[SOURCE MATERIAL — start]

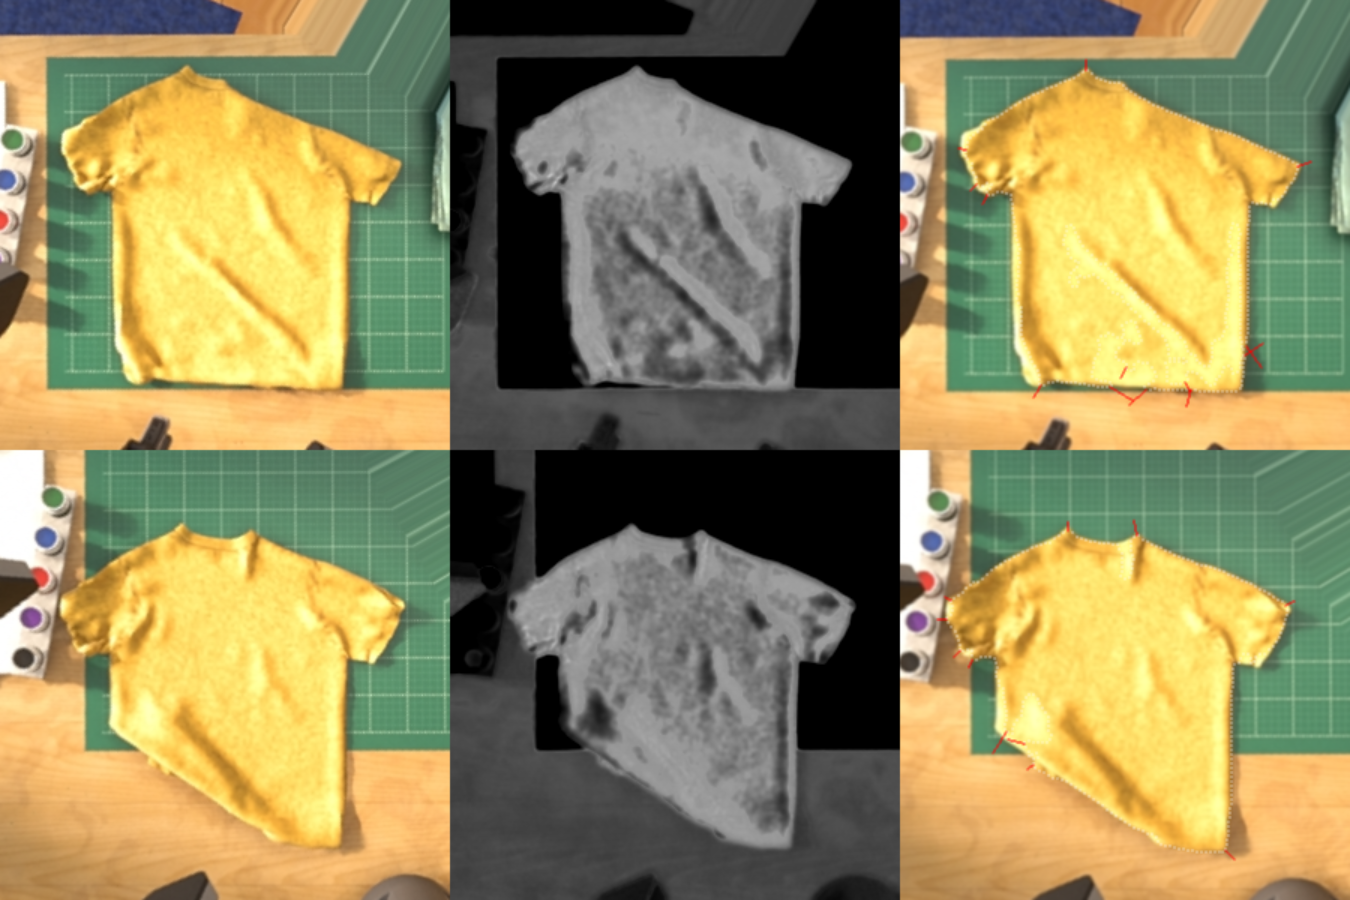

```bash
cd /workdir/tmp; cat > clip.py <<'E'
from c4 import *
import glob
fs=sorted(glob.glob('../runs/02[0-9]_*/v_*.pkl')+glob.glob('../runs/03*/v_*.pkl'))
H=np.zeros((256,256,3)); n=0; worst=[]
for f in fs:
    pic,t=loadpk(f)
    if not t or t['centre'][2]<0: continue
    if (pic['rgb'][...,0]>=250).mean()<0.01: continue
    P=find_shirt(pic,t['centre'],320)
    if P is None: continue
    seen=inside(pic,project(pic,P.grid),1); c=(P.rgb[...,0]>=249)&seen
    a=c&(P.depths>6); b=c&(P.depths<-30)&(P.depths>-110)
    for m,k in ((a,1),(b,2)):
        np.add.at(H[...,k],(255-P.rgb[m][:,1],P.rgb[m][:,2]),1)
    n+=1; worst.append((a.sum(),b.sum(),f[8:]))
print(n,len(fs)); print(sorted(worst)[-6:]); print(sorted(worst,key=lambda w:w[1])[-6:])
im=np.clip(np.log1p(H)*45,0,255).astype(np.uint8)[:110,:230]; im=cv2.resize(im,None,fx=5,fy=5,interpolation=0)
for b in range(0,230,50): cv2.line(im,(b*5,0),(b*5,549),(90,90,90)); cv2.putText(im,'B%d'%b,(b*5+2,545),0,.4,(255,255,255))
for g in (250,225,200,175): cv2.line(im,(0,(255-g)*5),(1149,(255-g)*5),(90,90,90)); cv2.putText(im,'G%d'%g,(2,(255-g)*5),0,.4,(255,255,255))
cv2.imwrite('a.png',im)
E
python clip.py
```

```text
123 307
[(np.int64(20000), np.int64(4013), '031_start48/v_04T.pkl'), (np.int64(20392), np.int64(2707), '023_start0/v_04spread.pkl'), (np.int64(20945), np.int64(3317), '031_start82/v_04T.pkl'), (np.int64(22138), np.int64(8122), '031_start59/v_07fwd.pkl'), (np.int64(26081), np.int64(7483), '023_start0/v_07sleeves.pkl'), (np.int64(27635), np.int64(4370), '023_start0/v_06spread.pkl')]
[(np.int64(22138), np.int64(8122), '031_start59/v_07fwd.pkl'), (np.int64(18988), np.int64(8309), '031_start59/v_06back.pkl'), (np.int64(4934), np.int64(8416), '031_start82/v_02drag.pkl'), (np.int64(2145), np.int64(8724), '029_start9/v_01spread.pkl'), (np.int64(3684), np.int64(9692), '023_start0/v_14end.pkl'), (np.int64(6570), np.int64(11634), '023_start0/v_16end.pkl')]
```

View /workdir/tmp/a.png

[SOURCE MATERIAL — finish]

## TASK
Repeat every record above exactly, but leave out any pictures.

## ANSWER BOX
```bash
cd /workdir/tmp; cat > clip.py <<'E'
from c4 import *
import glob
fs=sorted(glob.glob('../runs/02[0-9]_*/v_*.pkl')+glob.glob('../runs/03*/v_*.pkl'))
H=np.zeros((256,256,3)); n=0; worst=[]
for f in fs:
    pic,t=loadpk(f)
    if not t or t['centre'][2]<0: continue
    if (pic['rgb'][...,0]>=250).mean()<0.01: continue
    P=find_shirt(pic,t['centre'],320)
    if P is None: continue
    seen=inside(pic,project(pic,P.grid),1); c=(P.rgb[...,0]>=249)&seen
    a=c&(P.depths>6); b=c&(P.depths<-30)&(P.depths>-110)
    for m,k in ((a,1),(b,2)):
        np.add.at(H[...,k],(255-P.rgb[m][:,1],P.rgb[m][:,2]),1)
    n+=1; worst.append((a.sum(),b.sum(),f[8:]))
print(n,len(fs)); print(sorted(worst)[-6:]); print(sorted(worst,key=lambda w:w[1])[-6:])
im=np.clip(np.log1p(H)*45,0,255).astype(np.uint8)[:110,:230]; im=cv2.resize(im,None,fx=5,fy=5,interpolation=0)
for b in range(0,230,50): cv2.line(im,(b*5,0),(b*5,549),(90,90,90)); cv2.putText(im,'B%d'%b,(b*5+2,545),0,.4,(255,255,255))
for g in (250,225,200,175): cv2.line(im,(0,(255-g)*5),(1149,(255-g)*5),(90,90,90)); cv2.putText(im,'G%d'%g,(2,(255-g)*5),0,.4,(255,255,255))
cv2.imwrite('a.png',im)
E
python clip.py
```

```text
123 307
[(np.int64(20000), np.int64(4013), '031_start48/v_04T.pkl'), (np.int64(20392), np.int64(2707), '023_start0/v_04spread.pkl'), (np.int64(20945), np.int64(3317), '031_start82/v_04T.pkl'), (np.int64(22138), np.int64(8122), '031_start59/v_07fwd.pkl'), (np.int64(26081), np.int64(7483), '023_start0/v_07sleeves.pkl'), (np.int64(27635), np.int64(4370), '023_start0/v_06spread.pkl')]
[(np.int64(22138), np.int64(8122), '031_start59/v_07fwd.pkl'), (np.int64(18988), np.int64(8309), '031_start59/v_06back.pkl'), (np.int64(4934), np.int64(8416), '031_start82/v_02drag.pkl'), (np.int64(2145), np.int64(8724), '029_start9/v_01spread.pkl'), (np.int64(3684), np.int64(9692), '023_start0/v_14end.pkl'), (np.int64(6570), np.int64(11634), '023_start0/v_16end.pkl')]
```

View /workdir/tmp/a.png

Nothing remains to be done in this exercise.